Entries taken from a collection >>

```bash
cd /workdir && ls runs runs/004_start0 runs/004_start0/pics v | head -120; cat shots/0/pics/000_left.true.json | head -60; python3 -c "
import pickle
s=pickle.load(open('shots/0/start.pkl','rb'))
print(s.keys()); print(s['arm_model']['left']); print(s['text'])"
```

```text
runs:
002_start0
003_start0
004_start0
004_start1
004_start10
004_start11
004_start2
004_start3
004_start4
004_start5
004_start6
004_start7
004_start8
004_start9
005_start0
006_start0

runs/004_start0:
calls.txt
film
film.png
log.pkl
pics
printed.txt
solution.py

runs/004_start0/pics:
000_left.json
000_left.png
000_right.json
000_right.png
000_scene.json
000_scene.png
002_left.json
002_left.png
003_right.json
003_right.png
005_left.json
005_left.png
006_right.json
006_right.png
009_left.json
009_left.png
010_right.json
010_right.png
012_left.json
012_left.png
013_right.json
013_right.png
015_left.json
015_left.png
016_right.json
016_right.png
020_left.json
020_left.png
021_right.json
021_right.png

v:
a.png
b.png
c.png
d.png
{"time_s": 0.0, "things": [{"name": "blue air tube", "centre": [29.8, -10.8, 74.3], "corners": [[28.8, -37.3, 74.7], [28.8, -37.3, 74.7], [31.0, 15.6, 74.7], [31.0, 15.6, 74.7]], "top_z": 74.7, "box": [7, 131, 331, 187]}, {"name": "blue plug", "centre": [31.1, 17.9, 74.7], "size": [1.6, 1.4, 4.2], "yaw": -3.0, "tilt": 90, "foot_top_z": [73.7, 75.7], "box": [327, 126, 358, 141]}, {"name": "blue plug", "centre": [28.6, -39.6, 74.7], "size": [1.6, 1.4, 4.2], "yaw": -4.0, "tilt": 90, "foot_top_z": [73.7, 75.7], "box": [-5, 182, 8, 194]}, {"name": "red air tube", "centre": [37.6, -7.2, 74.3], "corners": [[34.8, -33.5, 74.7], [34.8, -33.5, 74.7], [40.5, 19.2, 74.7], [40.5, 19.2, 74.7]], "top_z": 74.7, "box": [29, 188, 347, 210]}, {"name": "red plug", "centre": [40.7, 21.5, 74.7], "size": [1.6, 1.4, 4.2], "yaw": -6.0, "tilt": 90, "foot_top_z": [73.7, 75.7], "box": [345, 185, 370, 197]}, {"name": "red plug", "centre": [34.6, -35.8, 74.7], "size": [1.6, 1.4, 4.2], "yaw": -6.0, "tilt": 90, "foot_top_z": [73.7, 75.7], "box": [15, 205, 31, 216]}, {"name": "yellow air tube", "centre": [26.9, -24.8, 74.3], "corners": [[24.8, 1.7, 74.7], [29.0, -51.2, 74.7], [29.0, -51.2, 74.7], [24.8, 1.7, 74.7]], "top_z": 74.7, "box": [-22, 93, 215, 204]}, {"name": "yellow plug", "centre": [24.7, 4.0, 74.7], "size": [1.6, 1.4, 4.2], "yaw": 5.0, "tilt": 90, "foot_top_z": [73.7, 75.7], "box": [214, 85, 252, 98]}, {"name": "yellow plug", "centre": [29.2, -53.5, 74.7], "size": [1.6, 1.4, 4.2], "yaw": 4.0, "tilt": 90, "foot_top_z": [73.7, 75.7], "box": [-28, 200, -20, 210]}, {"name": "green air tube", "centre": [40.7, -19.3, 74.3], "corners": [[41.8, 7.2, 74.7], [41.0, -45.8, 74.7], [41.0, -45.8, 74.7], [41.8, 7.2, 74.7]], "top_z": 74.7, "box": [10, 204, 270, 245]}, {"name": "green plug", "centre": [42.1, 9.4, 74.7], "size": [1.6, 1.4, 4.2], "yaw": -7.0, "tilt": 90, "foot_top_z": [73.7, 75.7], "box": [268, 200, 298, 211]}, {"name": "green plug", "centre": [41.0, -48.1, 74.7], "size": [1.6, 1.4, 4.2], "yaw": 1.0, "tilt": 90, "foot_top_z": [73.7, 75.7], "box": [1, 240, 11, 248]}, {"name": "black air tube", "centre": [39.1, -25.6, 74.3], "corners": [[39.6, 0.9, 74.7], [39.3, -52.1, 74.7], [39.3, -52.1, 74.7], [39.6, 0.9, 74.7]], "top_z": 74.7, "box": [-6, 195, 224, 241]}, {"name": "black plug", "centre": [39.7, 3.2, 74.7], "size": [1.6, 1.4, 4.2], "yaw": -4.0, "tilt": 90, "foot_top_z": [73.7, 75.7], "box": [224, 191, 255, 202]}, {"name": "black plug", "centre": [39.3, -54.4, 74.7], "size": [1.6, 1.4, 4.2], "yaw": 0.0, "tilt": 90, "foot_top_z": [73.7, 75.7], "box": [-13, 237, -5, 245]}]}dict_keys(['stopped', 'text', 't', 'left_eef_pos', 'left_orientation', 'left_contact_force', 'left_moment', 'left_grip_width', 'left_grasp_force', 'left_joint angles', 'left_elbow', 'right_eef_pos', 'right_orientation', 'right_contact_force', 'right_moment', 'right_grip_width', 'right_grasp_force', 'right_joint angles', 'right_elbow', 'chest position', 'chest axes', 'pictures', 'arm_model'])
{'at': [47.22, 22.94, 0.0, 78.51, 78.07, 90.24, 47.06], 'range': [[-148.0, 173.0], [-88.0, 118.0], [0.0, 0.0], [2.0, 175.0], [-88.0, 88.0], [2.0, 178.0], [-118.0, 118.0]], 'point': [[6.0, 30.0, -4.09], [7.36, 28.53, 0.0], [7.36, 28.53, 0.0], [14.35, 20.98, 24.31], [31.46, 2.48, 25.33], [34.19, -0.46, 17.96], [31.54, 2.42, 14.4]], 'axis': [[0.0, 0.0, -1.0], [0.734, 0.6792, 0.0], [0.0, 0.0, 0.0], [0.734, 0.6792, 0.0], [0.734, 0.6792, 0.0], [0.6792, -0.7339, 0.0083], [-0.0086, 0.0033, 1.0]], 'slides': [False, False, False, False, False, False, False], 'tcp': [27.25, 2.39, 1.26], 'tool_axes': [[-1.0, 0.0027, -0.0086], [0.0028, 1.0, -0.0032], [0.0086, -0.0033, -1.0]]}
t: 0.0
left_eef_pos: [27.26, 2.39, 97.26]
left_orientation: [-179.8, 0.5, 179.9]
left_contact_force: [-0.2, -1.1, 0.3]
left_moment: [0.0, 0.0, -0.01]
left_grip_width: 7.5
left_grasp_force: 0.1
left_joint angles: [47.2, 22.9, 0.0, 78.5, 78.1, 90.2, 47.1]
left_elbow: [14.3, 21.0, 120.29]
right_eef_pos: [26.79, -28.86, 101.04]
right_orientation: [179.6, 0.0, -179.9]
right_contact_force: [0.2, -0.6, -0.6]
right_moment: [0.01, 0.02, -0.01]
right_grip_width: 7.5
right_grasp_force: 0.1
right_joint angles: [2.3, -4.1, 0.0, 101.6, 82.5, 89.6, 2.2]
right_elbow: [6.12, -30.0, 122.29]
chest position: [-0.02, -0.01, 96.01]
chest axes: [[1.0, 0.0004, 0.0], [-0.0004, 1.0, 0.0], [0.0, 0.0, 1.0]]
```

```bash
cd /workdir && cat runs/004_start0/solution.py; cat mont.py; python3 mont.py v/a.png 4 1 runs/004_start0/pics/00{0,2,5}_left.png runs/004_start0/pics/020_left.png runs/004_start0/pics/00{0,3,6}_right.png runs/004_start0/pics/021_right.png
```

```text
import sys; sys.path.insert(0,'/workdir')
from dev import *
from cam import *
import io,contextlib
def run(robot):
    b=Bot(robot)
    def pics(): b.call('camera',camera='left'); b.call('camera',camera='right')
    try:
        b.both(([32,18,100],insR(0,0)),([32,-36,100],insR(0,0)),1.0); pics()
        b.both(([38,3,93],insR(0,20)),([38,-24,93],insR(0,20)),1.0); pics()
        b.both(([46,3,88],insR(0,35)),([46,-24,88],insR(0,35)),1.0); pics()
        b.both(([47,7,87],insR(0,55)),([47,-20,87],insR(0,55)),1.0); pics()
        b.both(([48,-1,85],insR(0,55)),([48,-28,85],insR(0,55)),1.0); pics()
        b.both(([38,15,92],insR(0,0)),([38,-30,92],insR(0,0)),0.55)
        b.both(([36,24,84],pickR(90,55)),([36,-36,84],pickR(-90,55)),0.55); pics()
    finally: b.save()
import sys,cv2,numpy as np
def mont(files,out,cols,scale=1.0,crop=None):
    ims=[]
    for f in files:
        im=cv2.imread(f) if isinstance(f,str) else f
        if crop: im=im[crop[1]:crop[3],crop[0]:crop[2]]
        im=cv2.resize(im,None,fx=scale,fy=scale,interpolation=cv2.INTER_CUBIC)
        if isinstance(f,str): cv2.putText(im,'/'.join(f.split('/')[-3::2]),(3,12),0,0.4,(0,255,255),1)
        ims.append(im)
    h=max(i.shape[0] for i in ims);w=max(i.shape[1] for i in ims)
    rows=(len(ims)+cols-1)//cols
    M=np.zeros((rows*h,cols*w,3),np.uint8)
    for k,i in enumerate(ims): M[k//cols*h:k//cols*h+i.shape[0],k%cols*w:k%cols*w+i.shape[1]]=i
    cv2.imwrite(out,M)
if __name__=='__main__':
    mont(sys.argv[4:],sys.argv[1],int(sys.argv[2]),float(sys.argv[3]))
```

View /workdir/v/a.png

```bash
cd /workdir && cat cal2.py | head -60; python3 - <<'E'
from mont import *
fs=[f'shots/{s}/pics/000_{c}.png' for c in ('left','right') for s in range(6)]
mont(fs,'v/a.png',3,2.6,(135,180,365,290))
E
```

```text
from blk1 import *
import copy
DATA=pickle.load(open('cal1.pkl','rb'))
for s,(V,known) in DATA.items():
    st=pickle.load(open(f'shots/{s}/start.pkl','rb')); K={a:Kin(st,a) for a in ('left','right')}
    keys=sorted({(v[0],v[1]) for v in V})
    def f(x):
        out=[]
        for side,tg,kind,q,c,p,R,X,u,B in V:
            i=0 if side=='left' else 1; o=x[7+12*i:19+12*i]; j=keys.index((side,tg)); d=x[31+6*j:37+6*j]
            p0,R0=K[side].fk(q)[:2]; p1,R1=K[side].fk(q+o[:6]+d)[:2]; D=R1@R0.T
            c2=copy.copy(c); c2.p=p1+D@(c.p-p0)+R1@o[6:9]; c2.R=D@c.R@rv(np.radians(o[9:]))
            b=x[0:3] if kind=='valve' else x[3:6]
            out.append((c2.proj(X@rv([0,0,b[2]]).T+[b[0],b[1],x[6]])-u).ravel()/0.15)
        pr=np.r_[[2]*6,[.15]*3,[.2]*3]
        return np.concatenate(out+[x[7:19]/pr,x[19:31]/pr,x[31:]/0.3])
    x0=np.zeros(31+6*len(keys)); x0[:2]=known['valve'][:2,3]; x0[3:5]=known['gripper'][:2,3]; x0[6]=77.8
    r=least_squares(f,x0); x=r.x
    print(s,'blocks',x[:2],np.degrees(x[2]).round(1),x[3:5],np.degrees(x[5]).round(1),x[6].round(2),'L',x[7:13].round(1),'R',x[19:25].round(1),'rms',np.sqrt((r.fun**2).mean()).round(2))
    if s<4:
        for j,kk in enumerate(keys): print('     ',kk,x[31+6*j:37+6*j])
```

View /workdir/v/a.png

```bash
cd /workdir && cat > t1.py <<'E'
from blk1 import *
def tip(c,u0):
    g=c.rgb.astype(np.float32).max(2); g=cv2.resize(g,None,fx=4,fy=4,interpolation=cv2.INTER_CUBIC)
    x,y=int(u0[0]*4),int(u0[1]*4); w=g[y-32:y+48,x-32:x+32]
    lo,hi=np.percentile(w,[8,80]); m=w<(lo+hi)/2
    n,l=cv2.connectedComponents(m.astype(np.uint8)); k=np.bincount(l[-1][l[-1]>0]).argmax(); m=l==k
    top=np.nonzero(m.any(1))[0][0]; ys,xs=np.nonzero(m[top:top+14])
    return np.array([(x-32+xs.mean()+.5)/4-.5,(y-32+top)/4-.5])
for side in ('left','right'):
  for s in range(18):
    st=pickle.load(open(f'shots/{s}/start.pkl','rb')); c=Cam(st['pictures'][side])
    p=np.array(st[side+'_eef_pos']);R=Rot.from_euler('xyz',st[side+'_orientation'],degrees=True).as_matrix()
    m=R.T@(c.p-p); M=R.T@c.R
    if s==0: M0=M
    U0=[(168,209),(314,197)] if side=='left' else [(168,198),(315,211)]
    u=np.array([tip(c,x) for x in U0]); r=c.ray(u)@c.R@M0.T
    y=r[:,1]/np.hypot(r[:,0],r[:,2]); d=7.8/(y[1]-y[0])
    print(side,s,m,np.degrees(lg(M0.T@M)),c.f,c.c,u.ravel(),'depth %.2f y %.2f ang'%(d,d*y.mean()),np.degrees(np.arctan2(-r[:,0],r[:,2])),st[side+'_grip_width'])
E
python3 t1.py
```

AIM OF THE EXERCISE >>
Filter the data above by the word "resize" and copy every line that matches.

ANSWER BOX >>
        im=cv2.resize(im,None,fx=scale,fy=scale,interpolation=cv2.INTER_CUBIC)
    g=c.rgb.astype(np.float32).max(2); g=cv2.resize(g,None,fx=4,fy=4,interpolation=cv2.INTER_CUBIC)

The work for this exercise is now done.